Defining Physical World AI – and Transition Ventures’ €128 Million Bet
Physical world AI refers to artificial intelligence systems that directly sense, control, or transform real-world infrastructure, machinery, and environments, combining software intelligence with hardware, robotics, and industrial processes to improve how energy, logistics, manufacturing, and safety-critical operations work in practice. This is the space where Transition Ventures has chosen to concentrate. The London-based early stage investment firm has closed a €128 million (approx. RM652 million) Fund II focused on early-stage companies at the intersection of AI and the physical world, bringing its assets under management to over €257 million (approx. RM1.31 billion). According to EU-Startups, the firm’s team has founded companies worth over €12 billion (approx. RM61.2 billion) across software, hardware, and DeepTech. For founders, this is more than another AI funding round: it is a targeted pool of capital for companies turning algorithms into physical outcomes.
From Software-Only AI to Infrastructure, Robotics and Energy Systems
Transition Ventures’ strategy reflects a wider shift in AI funding rounds from pure software toward AI infrastructure automation, robotics, and industrial applications. The firm invests from inception to Series A in businesses working on energy systems for AI workloads, robotics for industrial efficiency, and next-generation solutions for critical minerals refining. The thesis is that the most important companies in the coming decades will replace legacy physical systems with cleaner, more efficient AI-enabled alternatives. Portfolio companies show what this looks like in practice. Olix is developing photonics-based computing hardware that aims to outperform traditional semiconductors and has reached a valuation of €858 million (approx. RM4.38 billion) after raising over €188 million (approx. RM960 million). Applied Atomics is building small modular nuclear power plants designed to deliver reliable, clean electricity to data centers and large industrial users, tying AI demand directly to new physical infrastructure.

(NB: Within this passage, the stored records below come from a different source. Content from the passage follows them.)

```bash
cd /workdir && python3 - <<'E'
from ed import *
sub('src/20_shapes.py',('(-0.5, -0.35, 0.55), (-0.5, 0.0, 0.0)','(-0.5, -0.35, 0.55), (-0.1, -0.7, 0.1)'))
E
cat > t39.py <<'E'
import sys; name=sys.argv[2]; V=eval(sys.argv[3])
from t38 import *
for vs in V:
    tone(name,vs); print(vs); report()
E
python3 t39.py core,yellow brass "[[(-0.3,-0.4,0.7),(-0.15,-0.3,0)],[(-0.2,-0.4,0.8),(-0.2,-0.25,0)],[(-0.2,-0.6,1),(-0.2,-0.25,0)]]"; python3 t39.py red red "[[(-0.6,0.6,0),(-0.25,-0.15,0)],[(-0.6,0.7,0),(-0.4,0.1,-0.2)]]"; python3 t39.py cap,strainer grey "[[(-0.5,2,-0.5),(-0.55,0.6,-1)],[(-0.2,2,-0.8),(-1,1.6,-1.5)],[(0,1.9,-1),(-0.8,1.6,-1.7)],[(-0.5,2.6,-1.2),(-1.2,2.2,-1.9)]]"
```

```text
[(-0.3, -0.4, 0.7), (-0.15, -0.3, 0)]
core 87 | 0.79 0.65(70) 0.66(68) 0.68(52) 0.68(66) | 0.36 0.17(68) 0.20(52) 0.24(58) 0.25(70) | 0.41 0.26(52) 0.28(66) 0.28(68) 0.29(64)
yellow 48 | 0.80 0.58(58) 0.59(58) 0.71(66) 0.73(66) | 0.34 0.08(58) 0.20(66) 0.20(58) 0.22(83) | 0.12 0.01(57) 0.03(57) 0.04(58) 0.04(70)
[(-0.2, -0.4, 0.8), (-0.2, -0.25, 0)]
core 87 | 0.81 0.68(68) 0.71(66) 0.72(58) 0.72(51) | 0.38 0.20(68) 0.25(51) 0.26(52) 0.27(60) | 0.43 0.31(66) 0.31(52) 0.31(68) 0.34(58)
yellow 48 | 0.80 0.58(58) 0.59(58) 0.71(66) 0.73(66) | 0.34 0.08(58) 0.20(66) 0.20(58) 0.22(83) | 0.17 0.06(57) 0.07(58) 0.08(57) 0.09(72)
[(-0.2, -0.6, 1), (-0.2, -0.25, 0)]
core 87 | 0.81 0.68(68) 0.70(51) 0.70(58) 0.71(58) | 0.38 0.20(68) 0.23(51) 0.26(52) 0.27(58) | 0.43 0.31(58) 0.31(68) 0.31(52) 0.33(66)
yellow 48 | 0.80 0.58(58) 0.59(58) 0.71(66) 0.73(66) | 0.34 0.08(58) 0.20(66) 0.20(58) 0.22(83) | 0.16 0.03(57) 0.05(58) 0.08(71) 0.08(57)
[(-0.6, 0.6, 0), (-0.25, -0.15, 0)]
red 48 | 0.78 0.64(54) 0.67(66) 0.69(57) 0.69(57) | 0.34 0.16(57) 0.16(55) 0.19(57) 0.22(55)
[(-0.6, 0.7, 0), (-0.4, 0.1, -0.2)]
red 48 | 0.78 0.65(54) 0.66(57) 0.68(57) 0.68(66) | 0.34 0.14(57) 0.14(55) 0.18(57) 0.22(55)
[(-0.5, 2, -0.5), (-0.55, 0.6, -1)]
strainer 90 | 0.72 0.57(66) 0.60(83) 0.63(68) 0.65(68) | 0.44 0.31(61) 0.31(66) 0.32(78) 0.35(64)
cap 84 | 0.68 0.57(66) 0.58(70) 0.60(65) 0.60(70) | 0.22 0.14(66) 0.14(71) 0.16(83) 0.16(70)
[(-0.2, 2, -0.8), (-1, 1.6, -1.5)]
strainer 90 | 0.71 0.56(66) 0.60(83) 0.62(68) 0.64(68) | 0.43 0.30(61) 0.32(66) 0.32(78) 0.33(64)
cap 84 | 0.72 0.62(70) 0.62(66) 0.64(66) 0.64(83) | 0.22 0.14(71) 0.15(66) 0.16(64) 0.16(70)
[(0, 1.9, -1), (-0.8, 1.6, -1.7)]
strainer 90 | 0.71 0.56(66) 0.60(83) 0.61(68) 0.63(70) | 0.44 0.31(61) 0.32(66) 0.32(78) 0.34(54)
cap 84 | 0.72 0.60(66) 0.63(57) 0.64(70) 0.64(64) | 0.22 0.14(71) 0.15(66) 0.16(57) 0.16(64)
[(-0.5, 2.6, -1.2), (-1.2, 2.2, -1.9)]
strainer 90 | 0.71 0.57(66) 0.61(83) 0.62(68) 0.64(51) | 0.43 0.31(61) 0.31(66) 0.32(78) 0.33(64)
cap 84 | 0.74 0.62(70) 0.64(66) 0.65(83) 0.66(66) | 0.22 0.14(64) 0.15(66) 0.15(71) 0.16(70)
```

Why Early-Stage Investors See Opportunity in Physical World AI
Transition Ventures argues that “the classic VC model of backing more of the same, incremental improvements, has run out of road.” Instead, Fund II focuses on early stage investment into physical world AI where problems are hard, capital needs are higher, and competitive moats are built around hardware, regulatory insight, and long-term customer contracts. For institutional investors, this promises more durable differentiation than yet another software-only AI tool. The team’s background underscores this ambition: founders and partners from Unity, Index Ventures, Atomico, Balderton and others are targeting companies that can matter “for generations to come.” Their investments stretch from full-stack physical AI for wildfire suppression, via Seneca’s autonomous drone systems, to platforms such as Upway, which has grown revenue more than 30x since Transition’s initial backing by focusing on refurbishment and reuse of physical assets.
A Wave of Specialist Funds and What It Means for Startups
Transition Ventures’ Fund II sits within a broader wave of specialist funds raising capital for DeepTech, climate, AI, energy and industrial systems. EU-Startups reports that more than €1 billion (approx. RM5.1 billion) has been disclosed across similar or adjacent vehicles in 2026, including funds from 2150, Lansdowne Partners, Eka Ventures, Passion Capital, The Footprint Firm, Montis VC, 360 Capital and Vanagon Ventures. Together, they signal strong investor confidence that AI tied to physical infrastructure will shape the next generation of large companies. For founders, this has two implications. First, capital is becoming more available for AI infrastructure automation, robotics, and industrial applications that once struggled to attract early financing. Second, specialist investors now bring technical, regulatory and go-to-market expertise that generalist funds often lack, raising the bar for quality but also improving the odds of success for credible physical world AI startups.